Spirituality has become a growing trend, especially on social media. Terms like “WitchTok,” “Reiki,” or “tarot reading” are widely searched and have collectively reached tens of billions of views. On platforms like TikTok, Instagram, and YouTube, spiritual content is more popular than ever. The hashtag #witchtok alone has surpassed over 30 billion views on TikTok, while #reiki and #tarot have each accumulated several billion more.
This development gained significant momentum during the COVID-19 pandemic, when social contact was restricted and people were confined to their homes due to lockdowns and distancing measures. One noticeable result was the surge of Reiki videos online.
Reiki is a form of energy healing with roots in Eastern traditions. Practitioners—often referred to as Reiki masters—work with the idea of energy centers, or chakras, within the body. The underlying belief is that when energy flows freely again, emotional or physical blockages can be released.
In many online formats, Reiki is presented as something that can work across distance and time. In other words, its effects are believed to remain intact even through a screen.
For many people during isolation, this became a form of substitute connection. A Reiki session via video often includes direct, personal communication, calming music, affirmations, and slow, deliberate hand movements. It creates an atmosphere of care and attention—sometimes combined with explicit promises of healing: Reiki for migraines, for instant happiness, for financial abundance, or even for breaking curses.
In essence, it becomes a replacement for positive social interaction—paired with the suggestion of a solution for almost any problem. The underlying message is simple: someone is taking care of you.

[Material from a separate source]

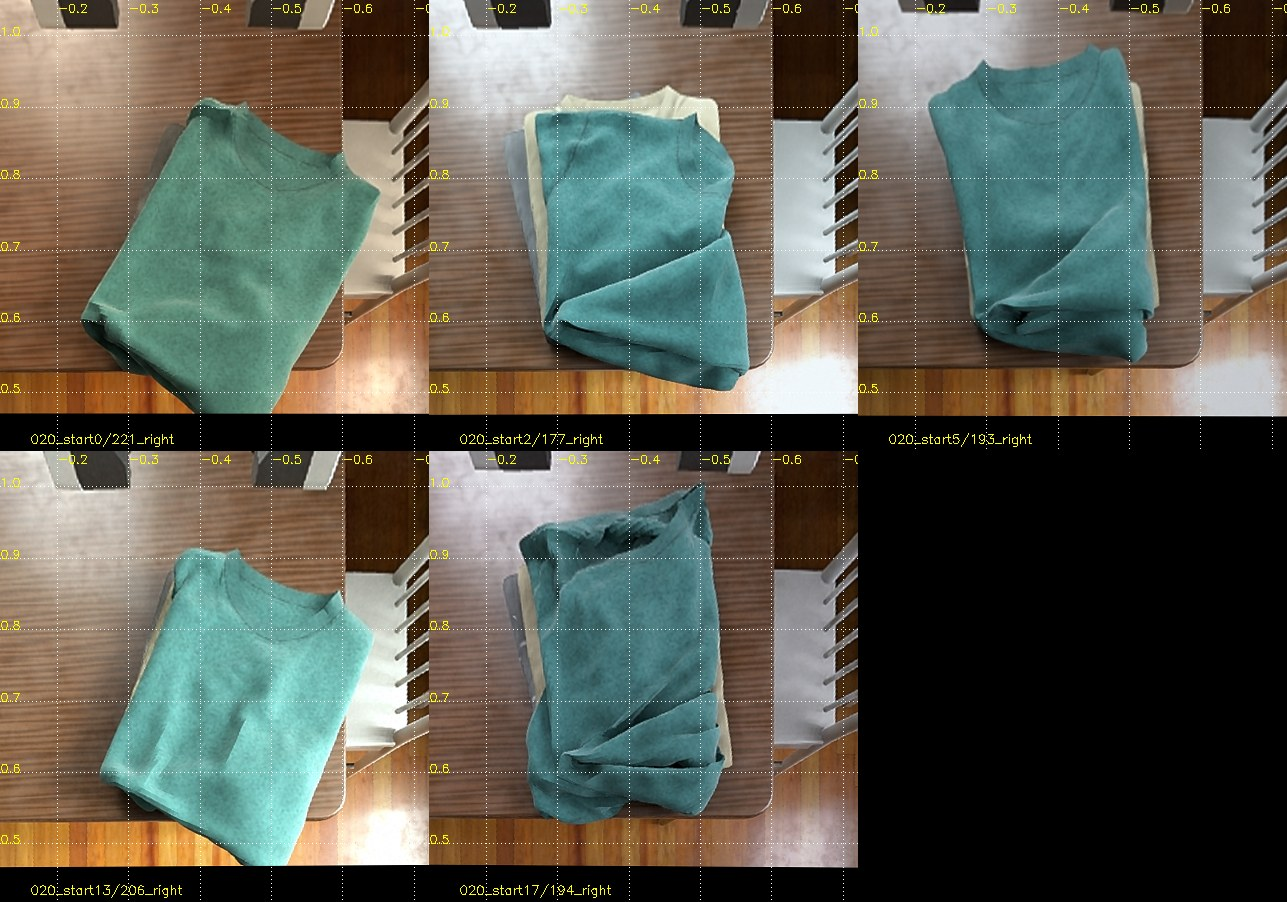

This is not a critique of spirituality itself, but of the way it is increasingly packaged, marketed, and sold.
Over time, the promises attached to these practices have expanded. Content that draws on mystical, magical, or occult elements is no longer niche—it has become mainstream. Practices such as tarot reading, manifestation rituals, deity work, or “cord cutting” are widely consumed, with certain themes like removing “money blocks” gaining particular popularity.
What this reveals is not just a trend—but a growing need. People are engaging more than ever with fundamental questions of meaning—and they are searching for answers.
The question of life’s purpose has not disappeared. It has become more complex. Traditional markers of stability—career, income, property, family—no longer provide the same sense of certainty. People are confronted with a fragile global reality, personal crises, and very real existential fears. Simple answers no longer seem sufficient.
As social, cultural, familial, and political structures shift, many people lose their sense of orientation. The external frameworks that once provided stability are no longer reliable.
And where orientation is lost, quick solutions will always emerge—often promising much, and costing more.
Individual sessions for tarot, energy healing, or Reiki frequently range between $50 and $300 or more per hour. At the same time, it is easily overlooked that real-life financial struggles cannot be resolved through a remote session or rituals aimed at “breaking generational curses.”
The concerns people bring into these spaces are real—but their causes are often rooted in material conditions: socioeconomic position, environment, mental and physical health, and overall life circumstances. These are not issues that can be resolved in five minutes, or even within a paid session.
And yet, these services are still sought out—because they offer something that has become increasingly rare in everyday life: the feeling that someone genuinely cares.

They create a sense of comfort, of being understood, of arriving—if only for a moment—in an otherwise overwhelming world.
What is being sold is not solutions, but emotions: closeness, hope, control.
And above all, they address one of the most pressing experiences of our time: loneliness.
In the United States, around one in two adults report feeling lonely on a regular basis. This reveals that the issue goes far beyond a search for meaning.
What is being offered is a gesture—a hand reaching out, a promise. Simple, comforting, and easy to accept.
The real product is not spirituality itself, but the regulation of inner pain: a way to soothe loneliness, to cope with constant overwhelm, and to regain a sense of control in an increasingly chaotic world.
Because when spirituality becomes a commodity—something to be consumed—it ultimately promises one thing:
that everything will somehow be okay.